В золотой век Юстиниана, законодательно закрепившего симфонию империи с церковью, обозначилась тревожная амбивалентность византийского сознания, оборотная сторона культивируемого пластически–гармонизирующего подхода к реальности. Сенсационным примером служат сочинения Прокопия Кесарийского, центральной фигуры византийской историографии VI века. «Как жизнь, так и творчество Прокопия отмечены трагической и бросающей тень на его нравственный облик двойственностью. Поражает абсолютно противоположная оценка историком деятельности Юстиниана. В трактате «О постройках» Юстиниан рисуется как добрый гений империи, творец всех великих дел. Он великодушен, милостив, заботится о благе подданных. Его главная цель — охранять империю от нападений врагов. В «Тайной истории» Юстиниан предстает как неумолимый тиран, злобный демон Византийского государства, разрушитель империи» (З.В.Удальцова). Византийские политики и идеологи, публицисты и полемисты фатально впадали то в неумеренные театральные восхваления, то в захлебывающееся очернительство. Попытки вдуматься в истину социальной и мировой реальности сбивались на нетрезвые восторги или на зловещее нагнетание бедственных картин. Одним уклоном провоцировался другой.

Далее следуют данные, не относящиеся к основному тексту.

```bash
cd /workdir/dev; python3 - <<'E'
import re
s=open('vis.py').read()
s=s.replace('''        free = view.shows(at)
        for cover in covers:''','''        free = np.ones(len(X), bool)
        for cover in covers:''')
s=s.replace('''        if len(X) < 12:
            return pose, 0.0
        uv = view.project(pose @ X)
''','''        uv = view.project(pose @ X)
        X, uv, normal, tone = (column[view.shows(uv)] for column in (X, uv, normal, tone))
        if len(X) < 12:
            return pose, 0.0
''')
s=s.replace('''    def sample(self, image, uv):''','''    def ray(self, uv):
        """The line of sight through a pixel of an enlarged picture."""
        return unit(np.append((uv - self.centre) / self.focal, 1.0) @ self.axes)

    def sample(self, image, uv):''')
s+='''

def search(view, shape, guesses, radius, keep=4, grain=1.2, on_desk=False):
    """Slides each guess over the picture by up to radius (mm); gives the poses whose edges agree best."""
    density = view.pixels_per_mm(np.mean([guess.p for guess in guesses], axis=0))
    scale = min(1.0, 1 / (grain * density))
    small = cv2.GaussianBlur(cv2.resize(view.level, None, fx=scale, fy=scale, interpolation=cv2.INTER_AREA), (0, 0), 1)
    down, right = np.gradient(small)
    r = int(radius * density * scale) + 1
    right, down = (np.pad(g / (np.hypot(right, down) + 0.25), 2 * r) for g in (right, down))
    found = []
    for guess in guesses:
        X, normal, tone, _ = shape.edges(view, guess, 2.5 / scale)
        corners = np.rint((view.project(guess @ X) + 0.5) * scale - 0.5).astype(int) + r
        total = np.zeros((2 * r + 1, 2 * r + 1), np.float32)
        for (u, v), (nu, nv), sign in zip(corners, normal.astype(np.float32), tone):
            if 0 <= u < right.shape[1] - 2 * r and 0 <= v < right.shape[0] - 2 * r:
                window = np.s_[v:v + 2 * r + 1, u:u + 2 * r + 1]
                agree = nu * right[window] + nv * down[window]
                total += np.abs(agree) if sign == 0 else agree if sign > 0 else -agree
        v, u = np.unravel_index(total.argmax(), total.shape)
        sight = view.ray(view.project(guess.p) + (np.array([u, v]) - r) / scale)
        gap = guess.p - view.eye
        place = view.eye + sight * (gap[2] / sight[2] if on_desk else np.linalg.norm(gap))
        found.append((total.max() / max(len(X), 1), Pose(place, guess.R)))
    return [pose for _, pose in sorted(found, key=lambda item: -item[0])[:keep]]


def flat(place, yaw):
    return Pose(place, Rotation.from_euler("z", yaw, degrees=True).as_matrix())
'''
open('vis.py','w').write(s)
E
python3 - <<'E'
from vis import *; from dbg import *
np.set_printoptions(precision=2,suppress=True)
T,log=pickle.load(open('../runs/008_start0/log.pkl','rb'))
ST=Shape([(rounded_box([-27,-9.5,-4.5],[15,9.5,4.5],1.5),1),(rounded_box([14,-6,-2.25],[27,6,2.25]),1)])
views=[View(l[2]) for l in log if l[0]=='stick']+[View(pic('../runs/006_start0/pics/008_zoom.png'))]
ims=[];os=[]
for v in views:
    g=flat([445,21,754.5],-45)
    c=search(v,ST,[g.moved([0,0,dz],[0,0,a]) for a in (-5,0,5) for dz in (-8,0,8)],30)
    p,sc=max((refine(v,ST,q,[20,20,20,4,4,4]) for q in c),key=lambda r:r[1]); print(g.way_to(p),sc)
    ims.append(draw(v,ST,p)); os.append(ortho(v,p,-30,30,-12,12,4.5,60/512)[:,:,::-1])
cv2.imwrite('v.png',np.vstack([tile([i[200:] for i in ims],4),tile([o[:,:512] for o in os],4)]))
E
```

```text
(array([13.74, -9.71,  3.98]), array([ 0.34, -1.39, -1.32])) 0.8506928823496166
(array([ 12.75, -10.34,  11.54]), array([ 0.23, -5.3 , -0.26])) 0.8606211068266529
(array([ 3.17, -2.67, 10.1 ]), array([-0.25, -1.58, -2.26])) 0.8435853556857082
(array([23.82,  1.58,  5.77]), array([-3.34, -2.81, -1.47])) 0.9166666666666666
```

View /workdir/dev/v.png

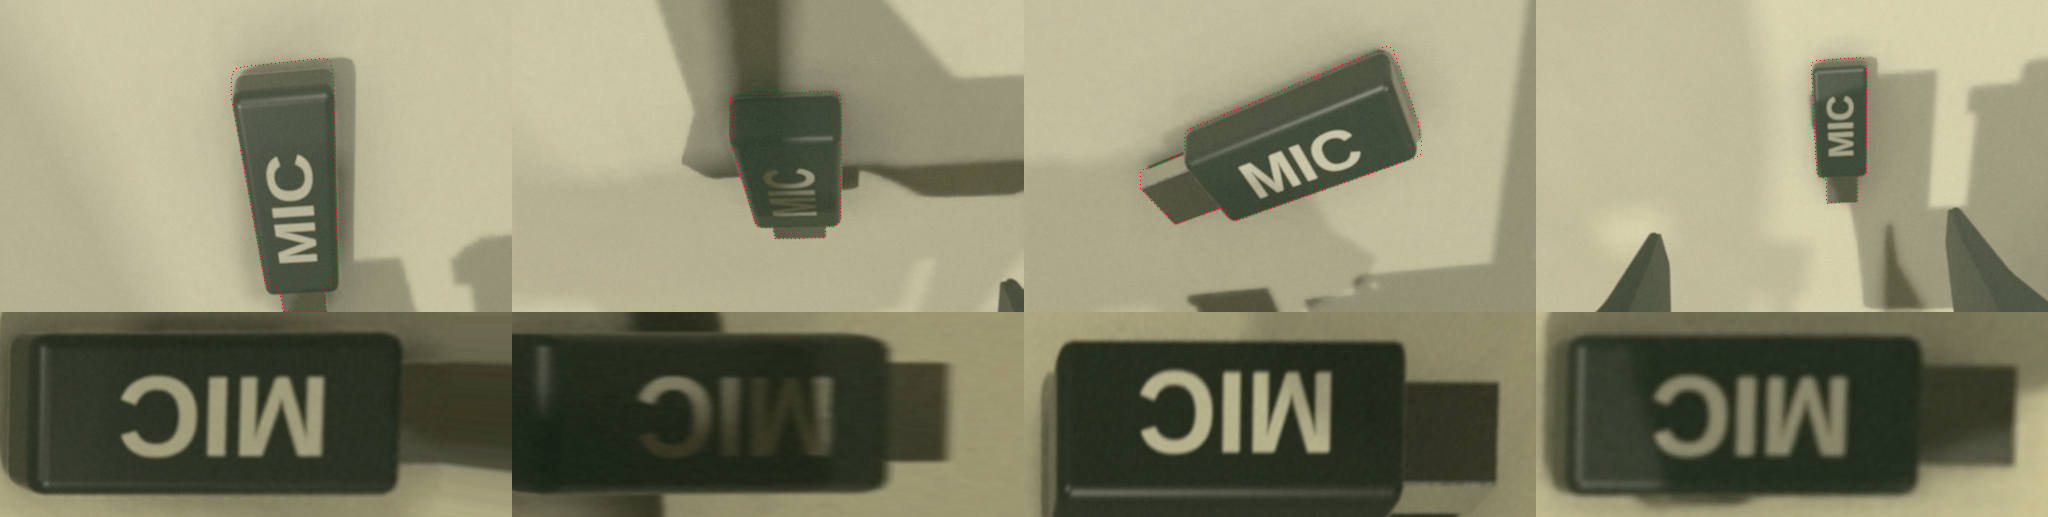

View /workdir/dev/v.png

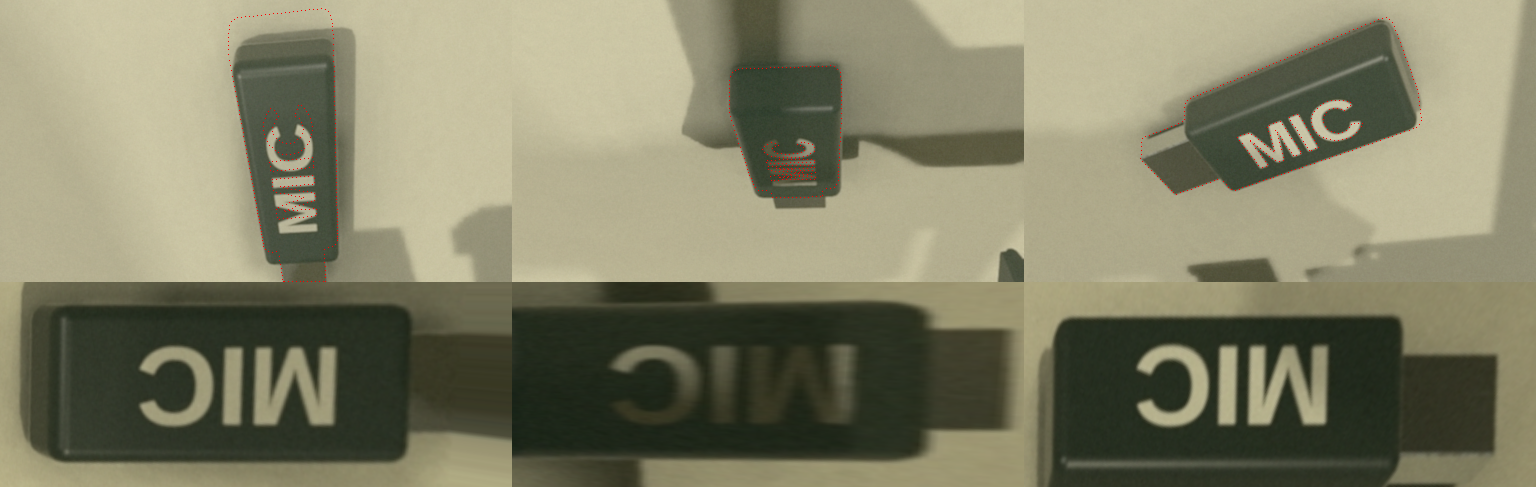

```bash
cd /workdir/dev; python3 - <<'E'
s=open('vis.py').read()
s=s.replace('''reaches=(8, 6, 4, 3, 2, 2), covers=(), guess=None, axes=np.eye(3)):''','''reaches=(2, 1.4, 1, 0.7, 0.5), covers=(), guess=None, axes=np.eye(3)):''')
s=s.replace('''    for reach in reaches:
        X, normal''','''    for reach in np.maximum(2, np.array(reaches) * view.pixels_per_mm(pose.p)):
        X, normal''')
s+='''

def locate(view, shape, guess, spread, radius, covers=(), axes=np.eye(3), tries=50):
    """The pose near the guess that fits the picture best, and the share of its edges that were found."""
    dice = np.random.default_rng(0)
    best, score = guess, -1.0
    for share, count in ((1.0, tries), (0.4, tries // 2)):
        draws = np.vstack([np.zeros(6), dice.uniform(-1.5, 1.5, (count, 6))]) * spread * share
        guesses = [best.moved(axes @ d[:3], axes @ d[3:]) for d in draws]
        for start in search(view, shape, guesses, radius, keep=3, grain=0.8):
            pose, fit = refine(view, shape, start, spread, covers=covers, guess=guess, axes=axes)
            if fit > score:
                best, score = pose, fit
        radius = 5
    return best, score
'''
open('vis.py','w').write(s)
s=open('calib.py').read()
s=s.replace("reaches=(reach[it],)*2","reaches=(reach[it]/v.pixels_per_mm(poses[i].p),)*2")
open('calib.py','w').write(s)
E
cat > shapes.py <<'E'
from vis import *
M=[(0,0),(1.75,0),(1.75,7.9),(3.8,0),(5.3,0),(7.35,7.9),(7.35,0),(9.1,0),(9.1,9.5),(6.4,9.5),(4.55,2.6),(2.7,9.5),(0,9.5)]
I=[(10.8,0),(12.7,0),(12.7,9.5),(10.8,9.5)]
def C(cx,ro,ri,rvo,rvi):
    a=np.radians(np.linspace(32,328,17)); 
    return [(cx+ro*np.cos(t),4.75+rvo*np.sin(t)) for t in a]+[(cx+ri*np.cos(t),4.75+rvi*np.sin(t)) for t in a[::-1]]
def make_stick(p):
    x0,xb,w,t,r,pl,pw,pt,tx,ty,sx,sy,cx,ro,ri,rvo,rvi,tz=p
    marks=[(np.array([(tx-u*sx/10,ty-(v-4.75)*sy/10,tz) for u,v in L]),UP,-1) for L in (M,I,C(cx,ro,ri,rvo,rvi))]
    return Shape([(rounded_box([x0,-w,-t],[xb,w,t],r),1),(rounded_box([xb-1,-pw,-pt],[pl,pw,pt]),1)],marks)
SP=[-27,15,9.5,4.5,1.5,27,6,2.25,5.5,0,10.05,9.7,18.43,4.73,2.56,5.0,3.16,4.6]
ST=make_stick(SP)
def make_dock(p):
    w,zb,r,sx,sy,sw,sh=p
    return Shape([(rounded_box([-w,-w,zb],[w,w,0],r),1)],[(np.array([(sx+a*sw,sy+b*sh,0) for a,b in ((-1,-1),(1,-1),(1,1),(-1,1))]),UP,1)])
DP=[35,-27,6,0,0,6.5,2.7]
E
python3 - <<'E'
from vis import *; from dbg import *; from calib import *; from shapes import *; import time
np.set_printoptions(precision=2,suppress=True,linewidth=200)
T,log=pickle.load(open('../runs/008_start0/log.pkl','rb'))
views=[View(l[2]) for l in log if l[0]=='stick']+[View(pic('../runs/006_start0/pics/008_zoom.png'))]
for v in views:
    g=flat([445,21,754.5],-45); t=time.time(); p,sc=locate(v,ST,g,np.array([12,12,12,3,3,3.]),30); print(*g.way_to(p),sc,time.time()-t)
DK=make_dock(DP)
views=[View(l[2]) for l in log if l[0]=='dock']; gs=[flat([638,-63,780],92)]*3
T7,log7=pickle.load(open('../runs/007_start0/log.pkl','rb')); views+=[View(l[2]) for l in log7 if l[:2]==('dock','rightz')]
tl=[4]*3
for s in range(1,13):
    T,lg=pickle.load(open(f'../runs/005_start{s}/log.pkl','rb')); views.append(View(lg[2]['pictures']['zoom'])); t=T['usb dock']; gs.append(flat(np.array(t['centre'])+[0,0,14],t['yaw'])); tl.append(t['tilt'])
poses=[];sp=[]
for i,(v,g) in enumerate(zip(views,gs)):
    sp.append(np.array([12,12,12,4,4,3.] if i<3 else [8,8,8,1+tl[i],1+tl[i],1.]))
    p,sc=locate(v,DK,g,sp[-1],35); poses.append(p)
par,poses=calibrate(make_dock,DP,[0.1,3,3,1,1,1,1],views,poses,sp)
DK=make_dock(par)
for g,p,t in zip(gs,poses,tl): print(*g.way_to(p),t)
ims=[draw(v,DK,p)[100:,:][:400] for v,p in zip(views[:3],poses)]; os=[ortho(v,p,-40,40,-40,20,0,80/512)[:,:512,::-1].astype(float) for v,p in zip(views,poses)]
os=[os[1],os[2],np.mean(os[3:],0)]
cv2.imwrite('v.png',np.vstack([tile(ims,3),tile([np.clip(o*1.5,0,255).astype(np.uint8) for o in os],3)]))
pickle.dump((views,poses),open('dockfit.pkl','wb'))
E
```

Раздвоенность внешне гармонизированного сознания обнаруживается во всех гранях византийской мысли. В «Таинственном богословии», заключительном трактате Ареопагитического корпуса, первые упоминания о котором относятся к той же юстиниановской эпохе, провозглашается равноправность и равночестность как приписывания божеству всех мыслимых качеств, так и отрицания за ним каких бы то ни было свойств, вплоть до высших и догматически закрепленных атрибутов благости, истины, красоты, троичности. Торжественно выставив вечно истинный ряд утверждений и против него ряд столь же истинных отрицаний, последний великий богослов христианского Востока умолкает в экстазе тайнозрений.
Относительно едва ли не преобладающего числа византийских авторов и исторических лиц современному историку хотелось бы в точности знать, были они язычниками или христианами. Дело не в нехватке исторического материала, а в том, что мы от себя навязываем византийцам вопрос, который они сами не спешили ставить, а поставив, решать. В интеллектуальном климате Византии не хватало для этого духа отчетливости. Со времен Юстиниана православное вероисповедание стало официальным требованием. Принудительная, часто инквизиторская христианизация не прекращала душевную раздвоенность, скорее наоборот. Спустя девять веков после Юстиниана с первым ослаблением вероисповедного контроля Византия дала целую школу девственного язычества Гемиста Плифона, чьи ученики удивили своей религиозной свободой Запад.
Навязывание сверху идеологического выбора говорило об ослаблении жизненных энергий общества и ускоряло его упадок. Люди уходили в личные и семейные дела. Торговля вытеснялась с агоры в портики улиц, жилища строились менее доступными для посторонних, одежда шилась более закрытой, туники нового покроя доставали до лодыжек, появились длинные рукава, в моду входили варварские брюки. Художественный образ на памятниках VII — VIII веков тронут изысканным искажением. «Уподобление через неподобие» начинали предпочитать прямому движению к истине. Искусство слова все меньше полагалось на звонкий намек, все обстоятельнее одевало ускользающий предмет в риторику. Судьба готовила в это время Византии первое из трех великих испытаний ее истории — столкновение с восходящим исламом.
В России не стоит, сколько ни суетись, ничего кроме аскезы, усилия, труда. Без военно–монашеской закваски все на Восточноевропейской равнине обречено на смуту и свалку. Есть праздничные области мира, но у нас трудовая, где монастырь стоит на горе. Потому немец с прусской орденской закалкой всегда мог органично обрусеть, потому уверенно хозяйничал семинарист Сталин, которому было нетрудно угадать то, что за полвека до него ясно видел Константин Леонтьев: неизбежность киновии, общежительного монастыря.